Washington, D.C. — A new column released today by the Center for American Progress confirms that there is no evidence to suggest that granting Temporary Protected Status (TPS) approximately 20 years ago to certain nationals from El Salvador, Honduras, and Nicaragua increased undocumented immigration to the United States.
Since the TPS was enacted by statute more than 30 years ago, skeptics have expressed concerns that TPS designations might encourage more people to migrate to the United States. However, there is no evidence that TPS designations have acted as a magnet for future irregular migration—and no particular reason to think that they ever would.
Using publicly available data from the U.S. Department of Homeland Security on the annual number of people apprehended by immigration enforcement officials—which distinguish between the country of nationality of those apprehended and serve as a proxy for undocumented immigration—the column detected two important findings:
- There was no immediate post-TPS increase in the number of Nicaraguans, Hondurans, and Salvadorans apprehended by immigration enforcement officials in the years immediately following the granting of TPS for any of these three countries.
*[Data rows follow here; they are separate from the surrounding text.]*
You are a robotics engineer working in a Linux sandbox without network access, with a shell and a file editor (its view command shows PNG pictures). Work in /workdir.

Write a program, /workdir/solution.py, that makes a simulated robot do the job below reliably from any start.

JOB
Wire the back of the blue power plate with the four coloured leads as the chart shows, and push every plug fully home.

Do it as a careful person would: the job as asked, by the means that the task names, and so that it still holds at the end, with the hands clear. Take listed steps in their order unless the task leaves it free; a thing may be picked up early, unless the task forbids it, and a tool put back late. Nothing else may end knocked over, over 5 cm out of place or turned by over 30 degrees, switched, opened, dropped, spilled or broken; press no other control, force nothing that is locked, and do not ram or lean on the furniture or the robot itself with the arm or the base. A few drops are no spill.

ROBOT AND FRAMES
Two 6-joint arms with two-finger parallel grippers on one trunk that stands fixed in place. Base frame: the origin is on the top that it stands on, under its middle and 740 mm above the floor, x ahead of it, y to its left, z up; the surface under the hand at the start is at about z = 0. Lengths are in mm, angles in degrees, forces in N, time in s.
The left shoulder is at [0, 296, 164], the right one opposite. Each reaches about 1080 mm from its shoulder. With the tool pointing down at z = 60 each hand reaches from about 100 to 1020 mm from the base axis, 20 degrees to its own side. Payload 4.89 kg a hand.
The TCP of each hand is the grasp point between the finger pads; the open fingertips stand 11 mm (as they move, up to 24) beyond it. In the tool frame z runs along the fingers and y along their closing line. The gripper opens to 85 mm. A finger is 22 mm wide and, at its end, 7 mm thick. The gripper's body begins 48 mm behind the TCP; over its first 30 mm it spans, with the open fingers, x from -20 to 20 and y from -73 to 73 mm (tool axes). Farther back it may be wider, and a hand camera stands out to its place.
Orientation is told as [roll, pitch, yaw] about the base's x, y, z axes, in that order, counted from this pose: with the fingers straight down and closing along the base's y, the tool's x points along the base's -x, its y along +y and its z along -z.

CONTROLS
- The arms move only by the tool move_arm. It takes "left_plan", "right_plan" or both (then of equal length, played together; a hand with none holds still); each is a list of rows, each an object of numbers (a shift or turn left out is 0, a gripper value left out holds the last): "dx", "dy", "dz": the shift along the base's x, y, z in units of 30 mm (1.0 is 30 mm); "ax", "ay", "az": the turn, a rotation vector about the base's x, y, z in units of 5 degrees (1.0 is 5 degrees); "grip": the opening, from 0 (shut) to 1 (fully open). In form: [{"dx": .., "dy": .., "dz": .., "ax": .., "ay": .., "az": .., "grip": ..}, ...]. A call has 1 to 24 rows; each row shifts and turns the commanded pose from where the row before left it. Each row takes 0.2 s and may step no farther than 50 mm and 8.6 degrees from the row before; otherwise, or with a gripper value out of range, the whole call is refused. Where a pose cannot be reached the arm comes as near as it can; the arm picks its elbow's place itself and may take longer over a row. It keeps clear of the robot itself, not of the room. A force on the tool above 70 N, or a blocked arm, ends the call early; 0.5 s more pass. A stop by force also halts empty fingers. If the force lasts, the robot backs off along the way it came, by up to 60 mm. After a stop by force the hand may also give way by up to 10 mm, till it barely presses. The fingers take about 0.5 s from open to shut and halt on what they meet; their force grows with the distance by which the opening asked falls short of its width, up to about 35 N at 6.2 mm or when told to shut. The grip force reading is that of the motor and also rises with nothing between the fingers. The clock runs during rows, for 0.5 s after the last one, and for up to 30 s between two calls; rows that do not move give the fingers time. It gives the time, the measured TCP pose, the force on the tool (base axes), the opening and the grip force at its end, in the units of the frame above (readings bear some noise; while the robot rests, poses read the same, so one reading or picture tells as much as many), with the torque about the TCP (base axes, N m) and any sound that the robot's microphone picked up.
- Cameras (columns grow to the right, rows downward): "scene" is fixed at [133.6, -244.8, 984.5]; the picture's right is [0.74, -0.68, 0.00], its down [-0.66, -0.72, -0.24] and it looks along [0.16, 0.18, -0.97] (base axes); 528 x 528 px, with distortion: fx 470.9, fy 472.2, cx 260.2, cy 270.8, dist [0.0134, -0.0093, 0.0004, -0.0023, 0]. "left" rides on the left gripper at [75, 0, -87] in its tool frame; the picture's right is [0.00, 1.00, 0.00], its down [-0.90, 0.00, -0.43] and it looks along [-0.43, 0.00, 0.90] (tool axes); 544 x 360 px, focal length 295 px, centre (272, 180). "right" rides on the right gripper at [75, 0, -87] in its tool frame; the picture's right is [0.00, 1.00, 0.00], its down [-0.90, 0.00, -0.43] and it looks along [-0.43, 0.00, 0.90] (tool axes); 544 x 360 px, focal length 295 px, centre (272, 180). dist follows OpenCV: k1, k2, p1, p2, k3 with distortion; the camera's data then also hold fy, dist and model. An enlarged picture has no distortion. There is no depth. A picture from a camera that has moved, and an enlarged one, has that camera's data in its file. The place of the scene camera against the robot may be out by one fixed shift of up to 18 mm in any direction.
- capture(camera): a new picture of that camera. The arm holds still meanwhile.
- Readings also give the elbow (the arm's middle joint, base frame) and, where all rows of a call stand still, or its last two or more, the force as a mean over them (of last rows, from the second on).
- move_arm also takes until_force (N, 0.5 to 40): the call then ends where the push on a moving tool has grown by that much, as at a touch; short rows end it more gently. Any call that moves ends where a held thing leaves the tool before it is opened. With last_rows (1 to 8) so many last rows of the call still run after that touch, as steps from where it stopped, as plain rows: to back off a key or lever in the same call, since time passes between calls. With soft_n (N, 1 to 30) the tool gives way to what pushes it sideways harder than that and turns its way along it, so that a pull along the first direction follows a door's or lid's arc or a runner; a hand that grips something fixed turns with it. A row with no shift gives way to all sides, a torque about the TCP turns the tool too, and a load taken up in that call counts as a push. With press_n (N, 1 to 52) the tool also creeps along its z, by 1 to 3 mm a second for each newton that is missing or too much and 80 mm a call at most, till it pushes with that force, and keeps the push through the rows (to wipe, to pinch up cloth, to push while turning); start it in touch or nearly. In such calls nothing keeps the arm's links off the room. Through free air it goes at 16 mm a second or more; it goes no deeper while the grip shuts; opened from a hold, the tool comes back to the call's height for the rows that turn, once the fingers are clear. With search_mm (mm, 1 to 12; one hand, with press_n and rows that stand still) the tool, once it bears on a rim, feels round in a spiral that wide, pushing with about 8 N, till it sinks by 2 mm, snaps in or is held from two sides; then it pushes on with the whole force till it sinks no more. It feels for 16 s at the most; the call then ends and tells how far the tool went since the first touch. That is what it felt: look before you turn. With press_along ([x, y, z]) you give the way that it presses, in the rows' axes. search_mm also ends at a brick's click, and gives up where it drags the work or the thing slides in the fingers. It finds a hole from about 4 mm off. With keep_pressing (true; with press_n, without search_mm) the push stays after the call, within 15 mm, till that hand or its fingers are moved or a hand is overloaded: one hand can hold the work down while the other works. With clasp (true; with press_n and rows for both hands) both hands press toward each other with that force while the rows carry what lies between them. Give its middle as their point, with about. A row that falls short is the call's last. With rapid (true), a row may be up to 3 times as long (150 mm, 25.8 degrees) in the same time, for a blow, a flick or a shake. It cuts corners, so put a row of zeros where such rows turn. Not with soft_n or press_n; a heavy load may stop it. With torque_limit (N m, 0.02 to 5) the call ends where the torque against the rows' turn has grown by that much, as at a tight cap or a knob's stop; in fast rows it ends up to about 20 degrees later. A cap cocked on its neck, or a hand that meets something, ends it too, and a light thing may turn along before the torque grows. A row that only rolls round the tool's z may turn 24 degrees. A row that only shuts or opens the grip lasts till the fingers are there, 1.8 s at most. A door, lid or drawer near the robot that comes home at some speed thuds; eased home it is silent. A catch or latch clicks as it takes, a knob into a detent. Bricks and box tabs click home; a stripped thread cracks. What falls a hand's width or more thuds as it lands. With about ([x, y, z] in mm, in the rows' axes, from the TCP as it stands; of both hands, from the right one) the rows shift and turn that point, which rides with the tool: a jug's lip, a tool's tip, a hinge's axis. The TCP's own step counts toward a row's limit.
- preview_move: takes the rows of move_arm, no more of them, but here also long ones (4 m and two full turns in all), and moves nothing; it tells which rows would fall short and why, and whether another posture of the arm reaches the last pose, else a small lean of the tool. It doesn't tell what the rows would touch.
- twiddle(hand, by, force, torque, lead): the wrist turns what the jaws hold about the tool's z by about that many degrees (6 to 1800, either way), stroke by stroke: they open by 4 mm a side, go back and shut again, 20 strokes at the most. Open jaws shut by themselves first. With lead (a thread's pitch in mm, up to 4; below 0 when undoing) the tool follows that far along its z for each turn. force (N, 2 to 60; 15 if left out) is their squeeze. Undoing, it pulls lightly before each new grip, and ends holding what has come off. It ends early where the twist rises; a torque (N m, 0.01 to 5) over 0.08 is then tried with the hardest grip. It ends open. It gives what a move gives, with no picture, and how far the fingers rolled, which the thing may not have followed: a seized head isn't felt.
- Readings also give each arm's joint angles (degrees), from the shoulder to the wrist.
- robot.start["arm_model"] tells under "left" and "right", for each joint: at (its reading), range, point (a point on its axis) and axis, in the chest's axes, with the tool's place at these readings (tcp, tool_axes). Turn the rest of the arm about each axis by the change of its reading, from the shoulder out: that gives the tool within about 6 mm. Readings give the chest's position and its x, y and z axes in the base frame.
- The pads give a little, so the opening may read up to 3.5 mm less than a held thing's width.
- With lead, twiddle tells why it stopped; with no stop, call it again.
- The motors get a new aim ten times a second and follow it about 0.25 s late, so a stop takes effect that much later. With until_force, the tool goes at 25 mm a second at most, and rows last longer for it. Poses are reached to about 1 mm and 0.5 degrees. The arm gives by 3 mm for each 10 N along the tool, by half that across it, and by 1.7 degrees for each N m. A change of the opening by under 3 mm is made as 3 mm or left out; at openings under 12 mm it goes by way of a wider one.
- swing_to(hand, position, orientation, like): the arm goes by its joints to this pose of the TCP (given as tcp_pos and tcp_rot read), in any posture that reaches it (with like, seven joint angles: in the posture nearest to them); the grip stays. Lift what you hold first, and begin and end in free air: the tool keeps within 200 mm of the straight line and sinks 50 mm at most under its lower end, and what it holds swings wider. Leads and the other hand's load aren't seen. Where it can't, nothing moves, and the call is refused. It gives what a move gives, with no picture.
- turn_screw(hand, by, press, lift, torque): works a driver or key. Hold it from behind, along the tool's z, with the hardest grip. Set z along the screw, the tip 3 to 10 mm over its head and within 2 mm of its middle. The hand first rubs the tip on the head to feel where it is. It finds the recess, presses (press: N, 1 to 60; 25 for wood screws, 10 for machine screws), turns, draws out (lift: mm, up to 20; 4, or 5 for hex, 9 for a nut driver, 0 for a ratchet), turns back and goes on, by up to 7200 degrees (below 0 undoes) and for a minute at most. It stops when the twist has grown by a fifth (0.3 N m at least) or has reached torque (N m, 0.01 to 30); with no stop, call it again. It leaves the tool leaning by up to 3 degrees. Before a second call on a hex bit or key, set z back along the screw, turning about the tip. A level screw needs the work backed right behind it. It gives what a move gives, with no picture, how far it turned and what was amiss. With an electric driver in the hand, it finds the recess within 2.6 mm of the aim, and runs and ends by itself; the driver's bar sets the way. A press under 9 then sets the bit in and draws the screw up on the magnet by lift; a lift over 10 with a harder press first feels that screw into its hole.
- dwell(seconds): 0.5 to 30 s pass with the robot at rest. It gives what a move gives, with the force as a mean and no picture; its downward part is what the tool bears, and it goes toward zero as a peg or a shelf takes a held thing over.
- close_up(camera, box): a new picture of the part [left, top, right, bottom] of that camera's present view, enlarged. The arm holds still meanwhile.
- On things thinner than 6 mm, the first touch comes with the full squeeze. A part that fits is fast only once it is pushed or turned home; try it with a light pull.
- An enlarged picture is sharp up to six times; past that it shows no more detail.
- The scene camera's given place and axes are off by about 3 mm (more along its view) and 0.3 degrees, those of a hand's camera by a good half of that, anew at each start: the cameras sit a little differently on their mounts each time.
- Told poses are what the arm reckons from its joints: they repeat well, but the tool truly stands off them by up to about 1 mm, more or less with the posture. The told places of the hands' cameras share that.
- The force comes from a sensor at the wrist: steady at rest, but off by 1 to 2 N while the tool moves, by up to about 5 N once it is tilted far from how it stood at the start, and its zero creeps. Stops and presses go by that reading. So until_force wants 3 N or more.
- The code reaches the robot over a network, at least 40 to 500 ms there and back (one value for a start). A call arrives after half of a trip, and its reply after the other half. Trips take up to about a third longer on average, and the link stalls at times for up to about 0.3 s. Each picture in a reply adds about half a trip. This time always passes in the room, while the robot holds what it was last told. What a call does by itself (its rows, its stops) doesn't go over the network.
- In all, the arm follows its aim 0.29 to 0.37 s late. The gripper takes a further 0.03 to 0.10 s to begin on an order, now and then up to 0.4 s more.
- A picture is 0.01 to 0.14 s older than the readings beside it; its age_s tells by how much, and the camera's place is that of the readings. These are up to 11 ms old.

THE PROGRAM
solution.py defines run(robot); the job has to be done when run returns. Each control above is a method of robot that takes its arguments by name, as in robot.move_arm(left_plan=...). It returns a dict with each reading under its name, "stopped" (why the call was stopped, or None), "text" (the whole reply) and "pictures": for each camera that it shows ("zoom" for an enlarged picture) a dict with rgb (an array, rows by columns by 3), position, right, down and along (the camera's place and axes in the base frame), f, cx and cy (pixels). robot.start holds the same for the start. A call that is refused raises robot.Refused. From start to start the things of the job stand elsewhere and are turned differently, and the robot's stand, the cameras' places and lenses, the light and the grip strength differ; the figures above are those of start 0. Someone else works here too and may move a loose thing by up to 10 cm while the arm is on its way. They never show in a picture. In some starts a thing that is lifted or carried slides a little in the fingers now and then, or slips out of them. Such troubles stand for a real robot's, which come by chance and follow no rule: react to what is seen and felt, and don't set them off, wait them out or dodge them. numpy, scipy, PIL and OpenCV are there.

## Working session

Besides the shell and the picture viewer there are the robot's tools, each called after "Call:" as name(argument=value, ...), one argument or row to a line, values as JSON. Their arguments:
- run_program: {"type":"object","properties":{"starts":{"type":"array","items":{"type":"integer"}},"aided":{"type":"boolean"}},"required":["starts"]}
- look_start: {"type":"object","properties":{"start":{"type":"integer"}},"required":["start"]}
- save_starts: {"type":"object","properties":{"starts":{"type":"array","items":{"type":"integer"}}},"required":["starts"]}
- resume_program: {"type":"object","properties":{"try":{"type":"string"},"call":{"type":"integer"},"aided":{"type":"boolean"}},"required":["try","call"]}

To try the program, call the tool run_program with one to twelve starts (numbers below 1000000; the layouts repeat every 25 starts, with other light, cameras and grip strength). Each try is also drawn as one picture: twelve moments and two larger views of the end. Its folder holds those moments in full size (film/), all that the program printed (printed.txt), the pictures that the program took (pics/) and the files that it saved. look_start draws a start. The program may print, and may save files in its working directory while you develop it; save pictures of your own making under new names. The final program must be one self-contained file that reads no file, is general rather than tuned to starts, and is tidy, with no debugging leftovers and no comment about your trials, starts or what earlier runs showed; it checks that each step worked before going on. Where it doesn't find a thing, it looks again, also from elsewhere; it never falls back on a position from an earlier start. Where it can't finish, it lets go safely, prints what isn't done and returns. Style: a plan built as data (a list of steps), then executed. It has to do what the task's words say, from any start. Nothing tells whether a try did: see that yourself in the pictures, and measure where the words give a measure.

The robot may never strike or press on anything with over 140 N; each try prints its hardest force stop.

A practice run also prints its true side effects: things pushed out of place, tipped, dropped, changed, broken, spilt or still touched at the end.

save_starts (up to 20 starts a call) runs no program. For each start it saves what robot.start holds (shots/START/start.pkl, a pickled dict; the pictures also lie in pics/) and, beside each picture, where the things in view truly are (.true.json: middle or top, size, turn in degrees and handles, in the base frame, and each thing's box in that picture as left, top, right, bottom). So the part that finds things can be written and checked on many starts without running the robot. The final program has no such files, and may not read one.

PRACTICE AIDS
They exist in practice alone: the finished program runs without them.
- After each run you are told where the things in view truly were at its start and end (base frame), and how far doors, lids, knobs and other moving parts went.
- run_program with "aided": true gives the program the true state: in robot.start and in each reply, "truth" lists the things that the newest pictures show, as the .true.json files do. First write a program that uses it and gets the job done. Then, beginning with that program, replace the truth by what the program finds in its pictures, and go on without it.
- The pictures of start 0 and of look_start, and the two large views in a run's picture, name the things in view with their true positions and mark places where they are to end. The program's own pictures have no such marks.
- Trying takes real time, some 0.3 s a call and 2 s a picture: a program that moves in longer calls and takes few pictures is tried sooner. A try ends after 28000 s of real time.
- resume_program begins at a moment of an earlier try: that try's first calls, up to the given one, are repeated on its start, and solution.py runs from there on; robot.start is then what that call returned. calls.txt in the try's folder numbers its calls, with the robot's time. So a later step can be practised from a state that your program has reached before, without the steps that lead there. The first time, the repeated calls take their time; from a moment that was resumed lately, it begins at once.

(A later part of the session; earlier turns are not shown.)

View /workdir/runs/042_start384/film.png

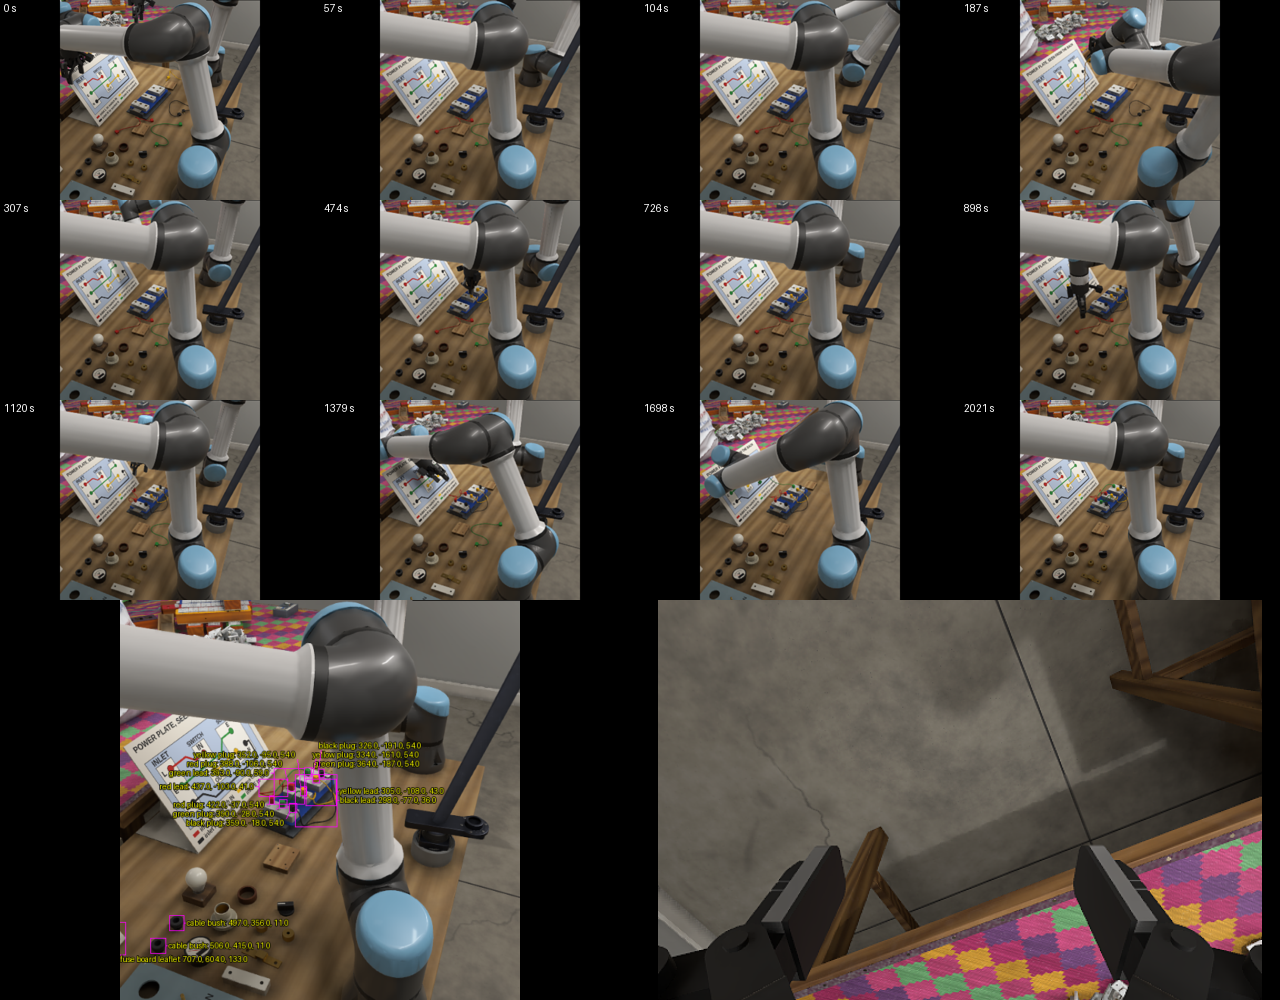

- Trends in apprehensions of citizens from those three countries generally do not statistically significantly differ from trends in the apprehensions of nationals from countries outside of Central America over the approximately 10-year period after the granting of TPS. In other words, there is no evidence of a post-TPS magnet effect over time.
To analyze the data more rigorously, the column analyzes post-TPS trends for Nicaraguans, Hondurans, and Salvadorans using the synthetic control method. Neither the granting of TPS in 1999 to Hondurans and Nicaraguans nor the granting of TPS in 2001 to Salvadorans created a magnet effect for increased irregular migration to the United States from these countries.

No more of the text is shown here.